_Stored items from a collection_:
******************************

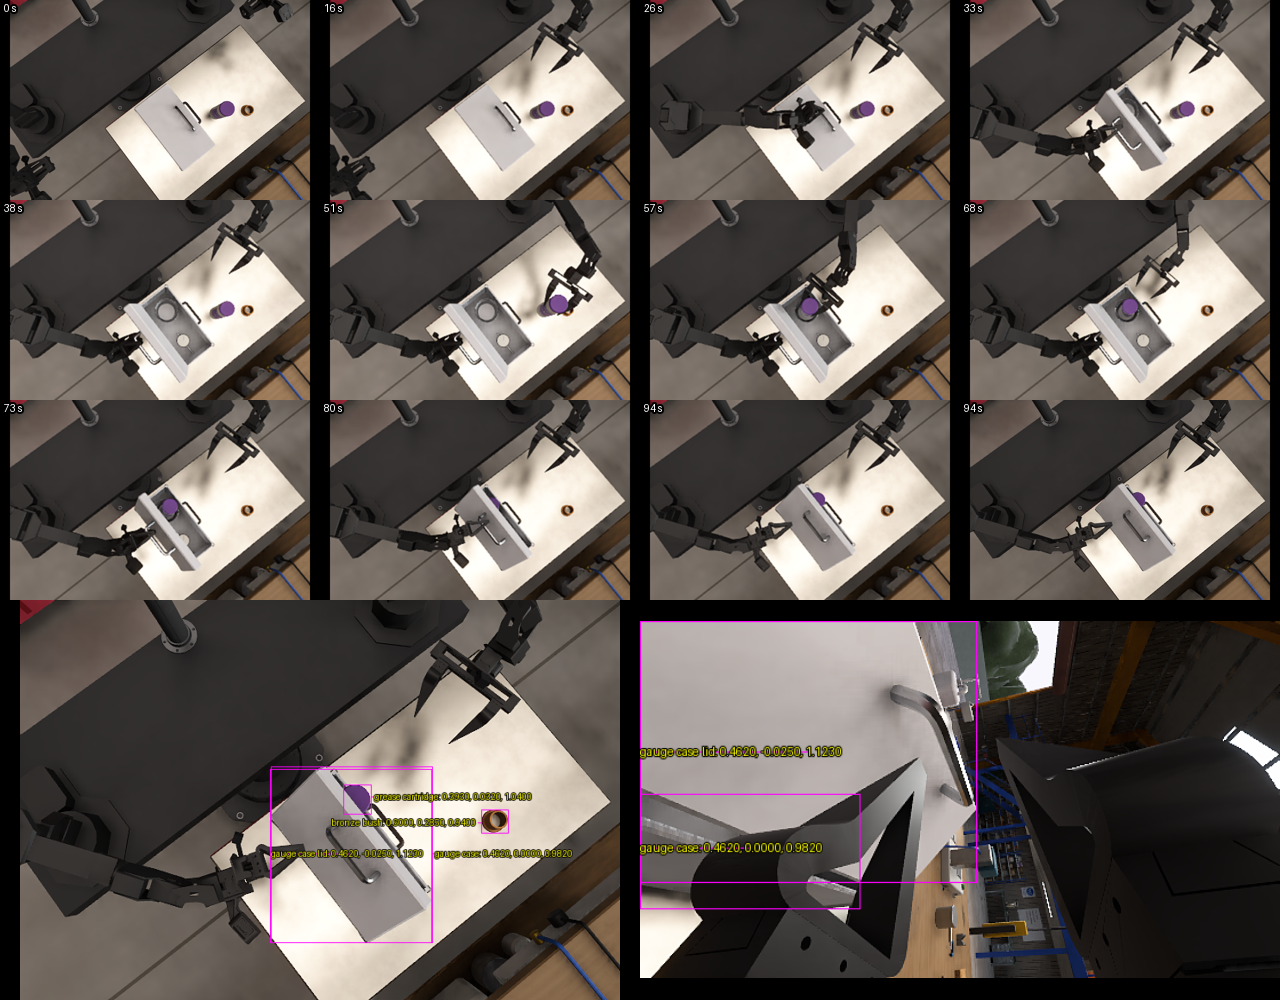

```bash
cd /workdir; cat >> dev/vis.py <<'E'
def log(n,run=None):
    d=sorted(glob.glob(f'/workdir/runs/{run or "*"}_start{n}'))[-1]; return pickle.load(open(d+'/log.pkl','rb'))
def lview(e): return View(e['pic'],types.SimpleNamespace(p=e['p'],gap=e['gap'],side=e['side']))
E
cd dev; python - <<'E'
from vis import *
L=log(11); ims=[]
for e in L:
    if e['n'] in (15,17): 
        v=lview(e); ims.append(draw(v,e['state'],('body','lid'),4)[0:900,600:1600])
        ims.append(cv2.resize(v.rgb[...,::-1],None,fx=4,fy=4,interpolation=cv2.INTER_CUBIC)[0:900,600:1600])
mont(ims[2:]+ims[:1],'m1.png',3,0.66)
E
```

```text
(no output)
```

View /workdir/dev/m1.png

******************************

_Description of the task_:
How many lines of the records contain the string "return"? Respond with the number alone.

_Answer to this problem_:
2